Sriiiit…..ciiit…suara rem Onthel berderit yang sebenarnya lebih mirip jeritan tikus kejepit.
“Lagi wiridan ya, Jo?” sahut seseorang pengendara onthel dari arah jalan.
“Wiridan ndasem, ini lagi nyanyi,” gerutu Bejo dengan wajah yang nyaris seperti kardus lungset.
“Ndak kurang banter ta Jo ngrowengnya, sekalian pakai spiker langgar kampung biar menjadi spiral,” canda Waras.

“Hasssem kowe Ras, ngenyek opo etrex-etrex. Ini saya ndak butuh viral atau spiral, karena kebanyakan yang seperti itu cuma buat sensasi doang. Isinya…kotong mlompong.”
“Lha gimana, pagi-pagi tak dengarkan dari radius 10 meter kok kedengaran klosad-klosed, saknjane ada apa ta, Jo?”.

“Stooop…” Bejo memberi isyarat persis seperti pak polisi (tidur) yang menyetop pengendara motor tak ber-helm. “Tak rampungkan dulu tugasku ini, lima menit lagi kita meeting di warung Mbok Sri,” terang Bejo tegas.
“Halah, gayane kayak pejabat teras wae. Oke tak tunggu di warkop Suket Teki ya, Jo”. jawab Waras sambil mancal kembali onthelnya.

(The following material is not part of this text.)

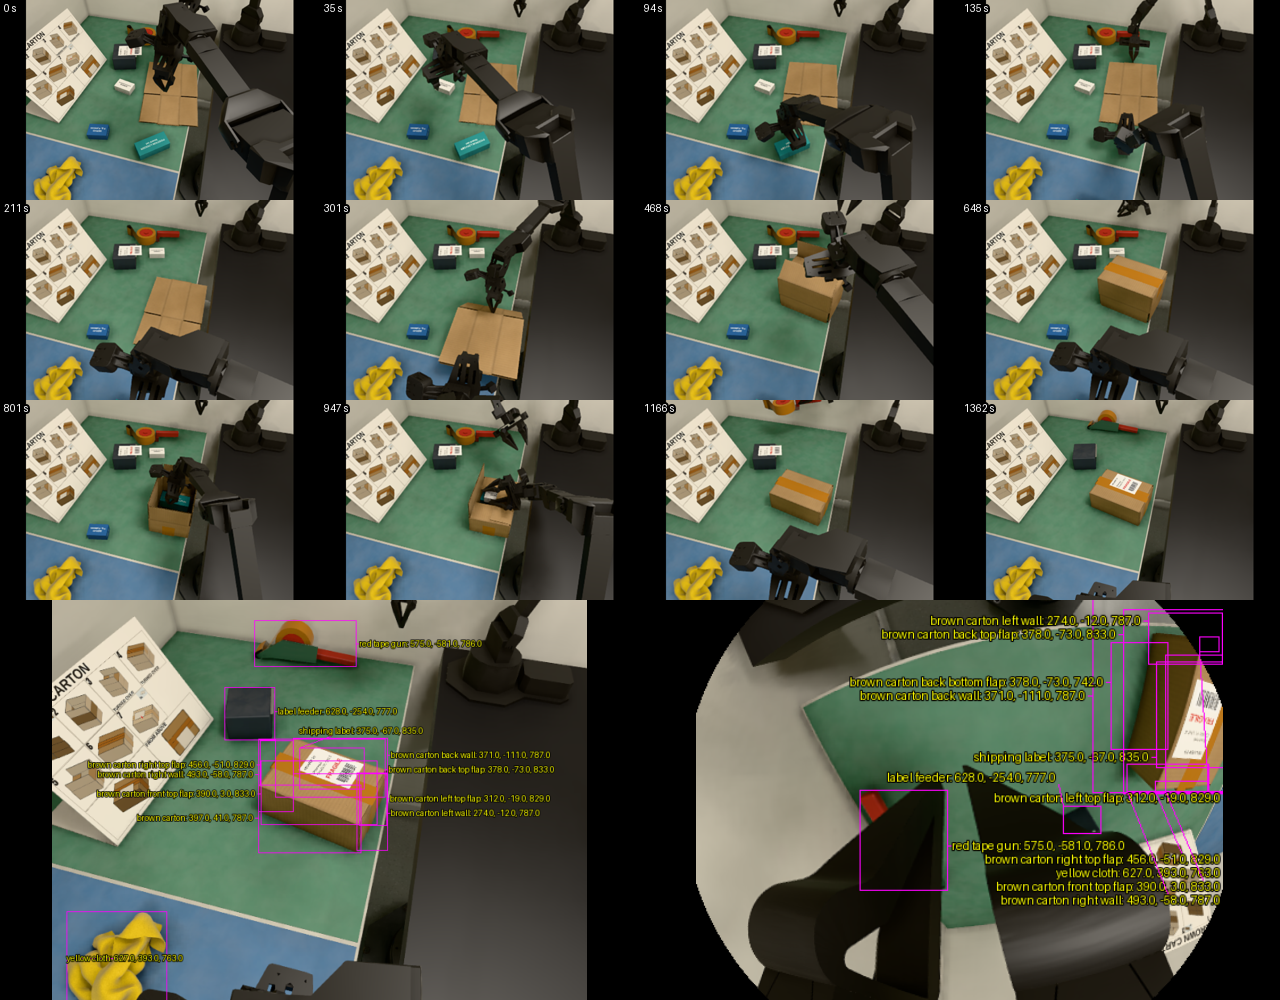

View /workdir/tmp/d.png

Setelah 5 menit lebih 17 detik…
“Sudah saya pesankan Jo, kopi paet kan? Monggo, kebetulan ini rondho royalnya juga masih hot-hotnya.”
“Suwun Ras,” jawab Bejo singkat saja.
“Gimana tadi masalah klosednya, Jo?”
“Tak nyruput kopiku dulu Ras, ben gak salah paham.” Segera Bejo meminum kopi kesukaannya itu dan memakan Rondho Royal yang sedari tadi menggoda seleranya. “Singkat cerita, Ras, pak RT si Mukiyo, mewajibkan warganya punya klosed di jedingnya masing-masing, apa ndak hegemoni itu?”.

“Lho, hegemoni gimana to kang, lha itu kan aturan yang baik, kalau semua warga punya klosed tujuannya adalah mendukung upaya pemerintah dalam bidang kesehatan penduduk. Penyakit-penyakit ndak gampang menyerang karena notabene penanggulangan penyakit yang bersarang di kotoran bisa terminimalisir. Sekarang sudah ndak jamannya model jamban Jo, selain menjadikan lingkungan sekitar kurang baik karena masalah baunya yang aduhai, juga karena kurang tertutup sehingga menyebabkan banyak penyakit menyerang warga. Lha terus masalahnya di mana Jo?”
Bejo tersenyum sinis sambil mulutnya terus menyelep Rondho Royal. Ia sengaja memberi jeda sejenak.

“Piye Jo argumentasiku tadi? Coba jawab!” Waras menimpali lagi.
“Duhai Waras, sahabat kentalku yang baik hati dan suka mendreng, tak beritahu ya, kamu itu ndak ngerti duduk persoalannya”.
“Maksudnya, Jo?”
“Aturan itu tak akui pancen jempol pol polan. I like that, do you know? selain untuk alasan kesehatan juga untuk mengangkat nama kampung Simbu’an kita tercinta ini harum di tingkat kecamatan. Tape eh tapi…”
“Kok ada tapinya, Jo?”
“Kamu ngerti ndak berapa persen warga kampung yang belum mempunyai klosed. Hampir lebih dari 50%. Na ngerti ndak kamu alasannya?”.
Waras menggelengkan kepalanya.

“Para warga kampung ini, jangankan klosed, jamban saja ndak punya, mereka lebih suka berak di kali-kali atau bengawan, selain lebih bebas tak terikat juga karena jeding alias kamar mandi yang layak saja, para warga belum punya. Kita tahu sendiri tingkat ekonomi mereka berada di level sepertiga dari tengah ndlosor ke bawah. Buat makan sehari-hari saja kurang-kurang. sekarang diwajibkan beli klosed, mau ditaruh di mana? Ruang tamu ta? Mikirrrr !!!” Ujar Bejo berapi-api sambil menirukan gaya Cak Long Tong di tipi-tipi.

*Penulis adalah cantrik di padepokan sastra “Sekar Sonya”. Pegiat diskusi dekontruksi kahanan “Jam’iyah Al Qohwah”.